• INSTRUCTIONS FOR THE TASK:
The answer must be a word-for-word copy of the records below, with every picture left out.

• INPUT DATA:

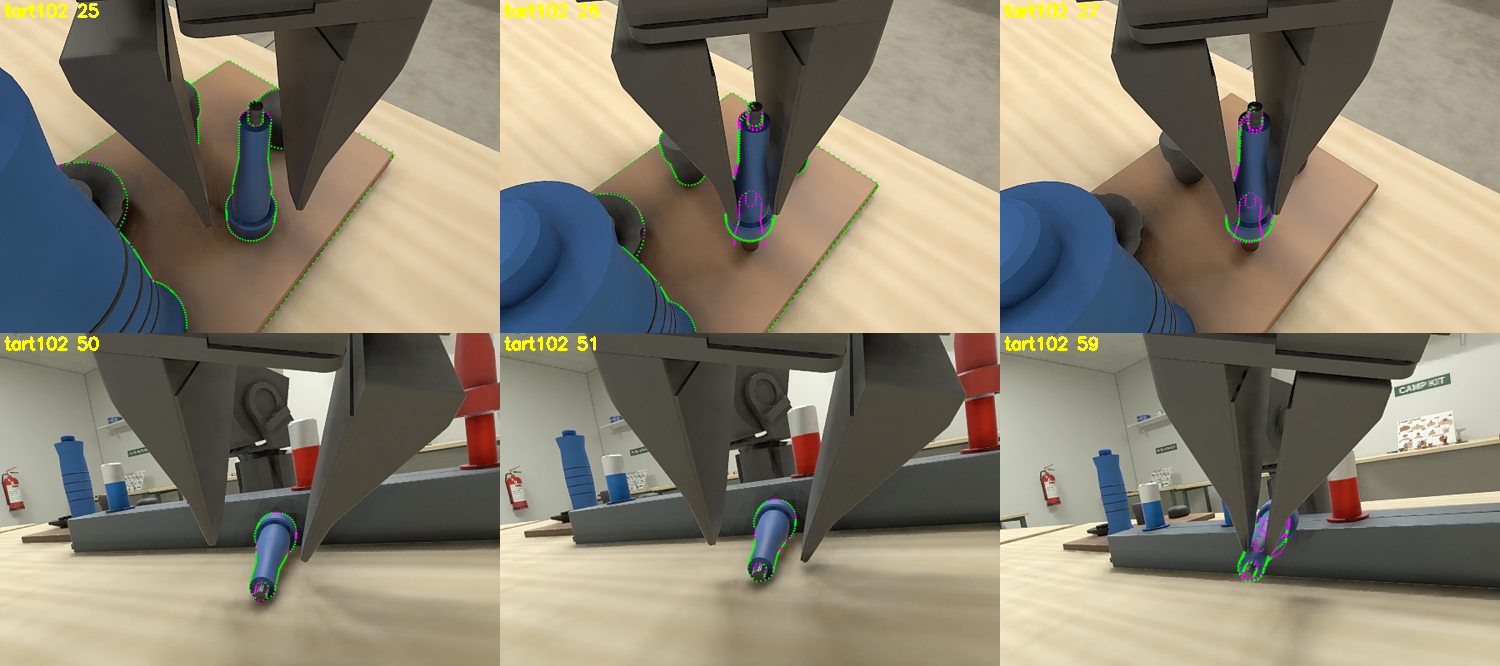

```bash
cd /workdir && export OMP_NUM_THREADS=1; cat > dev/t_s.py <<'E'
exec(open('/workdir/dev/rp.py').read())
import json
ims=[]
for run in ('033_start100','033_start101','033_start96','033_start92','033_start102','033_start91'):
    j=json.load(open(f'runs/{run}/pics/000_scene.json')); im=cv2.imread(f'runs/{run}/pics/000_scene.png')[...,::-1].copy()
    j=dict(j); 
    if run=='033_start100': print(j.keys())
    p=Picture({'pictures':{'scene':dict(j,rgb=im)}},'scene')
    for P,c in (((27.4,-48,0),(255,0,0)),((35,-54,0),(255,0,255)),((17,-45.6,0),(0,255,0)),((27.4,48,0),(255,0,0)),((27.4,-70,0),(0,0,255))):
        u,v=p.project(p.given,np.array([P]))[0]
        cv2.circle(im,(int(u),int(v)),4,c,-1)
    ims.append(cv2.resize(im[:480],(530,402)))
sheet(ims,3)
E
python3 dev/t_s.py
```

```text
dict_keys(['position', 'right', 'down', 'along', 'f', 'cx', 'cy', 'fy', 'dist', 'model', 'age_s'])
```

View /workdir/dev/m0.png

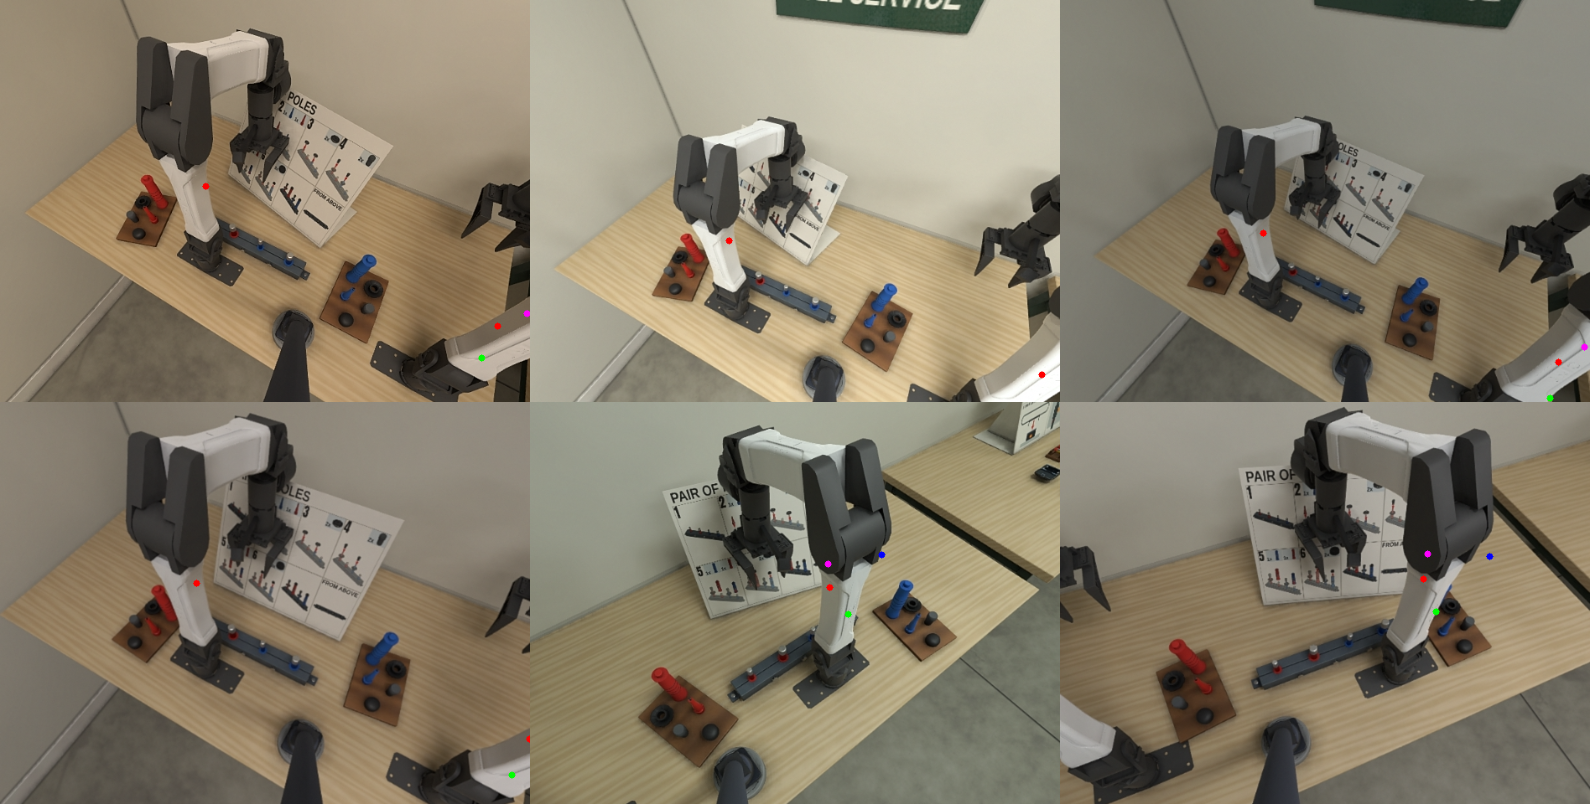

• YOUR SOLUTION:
```bash
cd /workdir && export OMP_NUM_THREADS=1; cat > dev/t_s.py <<'E'
exec(open('/workdir/dev/rp.py').read())
import json
ims=[]
for run in ('033_start100','033_start101','033_start96','033_start92','033_start102','033_start91'):
    j=json.load(open(f'runs/{run}/pics/000_scene.json')); im=cv2.imread(f'runs/{run}/pics/000_scene.png')[...,::-1].copy()
    j=dict(j); 
    if run=='033_start100': print(j.keys())
    p=Picture({'pictures':{'scene':dict(j,rgb=im)}},'scene')
    for P,c in (((27.4,-48,0),(255,0,0)),((35,-54,0),(255,0,255)),((17,-45.6,0),(0,255,0)),((27.4,48,0),(255,0,0)),((27.4,-70,0),(0,0,255))):
        u,v=p.project(p.given,np.array([P]))[0]
        cv2.circle(im,(int(u),int(v)),4,c,-1)
    ims.append(cv2.resize(im[:480],(530,402)))
sheet(ims,3)
E
python3 dev/t_s.py
```

```text
dict_keys(['position', 'right', 'down', 'along', 'f', 'cx', 'cy', 'fy', 'dist', 'model', 'age_s'])
```

View /workdir/dev/m0.png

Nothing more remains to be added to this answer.